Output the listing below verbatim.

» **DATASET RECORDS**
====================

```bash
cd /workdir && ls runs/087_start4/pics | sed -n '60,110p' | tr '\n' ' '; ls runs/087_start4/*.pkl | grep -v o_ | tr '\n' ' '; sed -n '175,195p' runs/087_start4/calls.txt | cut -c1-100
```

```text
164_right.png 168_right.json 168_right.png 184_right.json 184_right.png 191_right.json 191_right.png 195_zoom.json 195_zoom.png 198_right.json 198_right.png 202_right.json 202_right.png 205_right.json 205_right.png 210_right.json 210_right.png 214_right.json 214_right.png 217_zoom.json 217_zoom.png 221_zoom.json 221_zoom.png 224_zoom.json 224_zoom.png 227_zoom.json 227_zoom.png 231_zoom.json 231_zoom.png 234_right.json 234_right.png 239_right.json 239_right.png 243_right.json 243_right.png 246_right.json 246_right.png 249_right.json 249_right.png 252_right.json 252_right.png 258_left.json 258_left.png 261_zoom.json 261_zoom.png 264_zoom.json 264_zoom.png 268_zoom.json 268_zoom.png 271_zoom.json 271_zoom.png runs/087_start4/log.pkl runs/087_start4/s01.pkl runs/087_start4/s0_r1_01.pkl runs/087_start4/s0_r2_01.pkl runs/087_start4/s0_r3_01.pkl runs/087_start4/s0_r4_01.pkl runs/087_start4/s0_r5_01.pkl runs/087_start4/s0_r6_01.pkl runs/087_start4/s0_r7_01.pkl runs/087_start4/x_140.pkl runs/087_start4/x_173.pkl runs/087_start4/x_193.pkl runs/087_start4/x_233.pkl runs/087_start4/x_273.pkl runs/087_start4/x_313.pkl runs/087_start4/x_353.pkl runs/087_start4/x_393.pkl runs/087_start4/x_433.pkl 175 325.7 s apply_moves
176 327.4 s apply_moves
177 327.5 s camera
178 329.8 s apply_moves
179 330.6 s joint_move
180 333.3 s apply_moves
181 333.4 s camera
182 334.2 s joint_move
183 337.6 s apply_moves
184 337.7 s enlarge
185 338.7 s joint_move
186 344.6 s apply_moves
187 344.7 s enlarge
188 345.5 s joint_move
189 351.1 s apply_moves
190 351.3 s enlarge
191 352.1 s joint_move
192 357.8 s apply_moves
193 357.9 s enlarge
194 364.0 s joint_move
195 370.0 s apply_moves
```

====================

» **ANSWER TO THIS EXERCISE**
```bash
cd /workdir && ls runs/087_start4/pics | sed -n '60,110p' | tr '\n' ' '; ls runs/087_start4/*.pkl | grep -v o_ | tr '\n' ' '; sed -n '175,195p' runs/087_start4/calls.txt | cut -c1-100
```

```text
164_right.png 168_right.json 168_right.png 184_right.json 184_right.png 191_right.json 191_right.png 195_zoom.json 195_zoom.png 198_right.json 198_right.png 202_right.json 202_right.png 205_right.json 205_right.png 210_right.json 210_right.png 214_right.json 214_right.png 217_zoom.json 217_zoom.png 221_zoom.json 221_zoom.png 224_zoom.json 224_zoom.png 227_zoom.json 227_zoom.png 231_zoom.json 231_zoom.png 234_right.json 234_right.png 239_right.json 239_right.png 243_right.json 243_right.png 246_right.json 246_right.png 249_right.json 249_right.png 252_right.json 252_right.png 258_left.json 258_left.png 261_zoom.json 261_zoom.png 264_zoom.json 264_zoom.png 268_zoom.json 268_zoom.png 271_zoom.json 271_zoom.png runs/087_start4/log.pkl runs/087_start4/s01.pkl runs/087_start4/s0_r1_01.pkl runs/087_start4/s0_r2_01.pkl runs/087_start4/s0_r3_01.pkl runs/087_start4/s0_r4_01.pkl runs/087_start4/s0_r5_01.pkl runs/087_start4/s0_r6_01.pkl runs/087_start4/s0_r7_01.pkl runs/087_start4/x_140.pkl runs/087_start4/x_173.pkl runs/087_start4/x_193.pkl runs/087_start4/x_233.pkl runs/087_start4/x_273.pkl runs/087_start4/x_313.pkl runs/087_start4/x_353.pkl runs/087_start4/x_393.pkl runs/087_start4/x_433.pkl 175 325.7 s apply_moves
176 327.4 s apply_moves
177 327.5 s camera
178 329.8 s apply_moves
179 330.6 s joint_move
180 333.3 s apply_moves
181 333.4 s camera
182 334.2 s joint_move
183 337.6 s apply_moves
184 337.7 s enlarge
185 338.7 s joint_move
186 344.6 s apply_moves
187 344.7 s enlarge
188 345.5 s joint_move
189 351.1 s apply_moves
190 351.3 s enlarge
191 352.1 s joint_move
192 357.8 s apply_moves
193 357.9 s enlarge
194 364.0 s joint_move
195 370.0 s apply_moves
```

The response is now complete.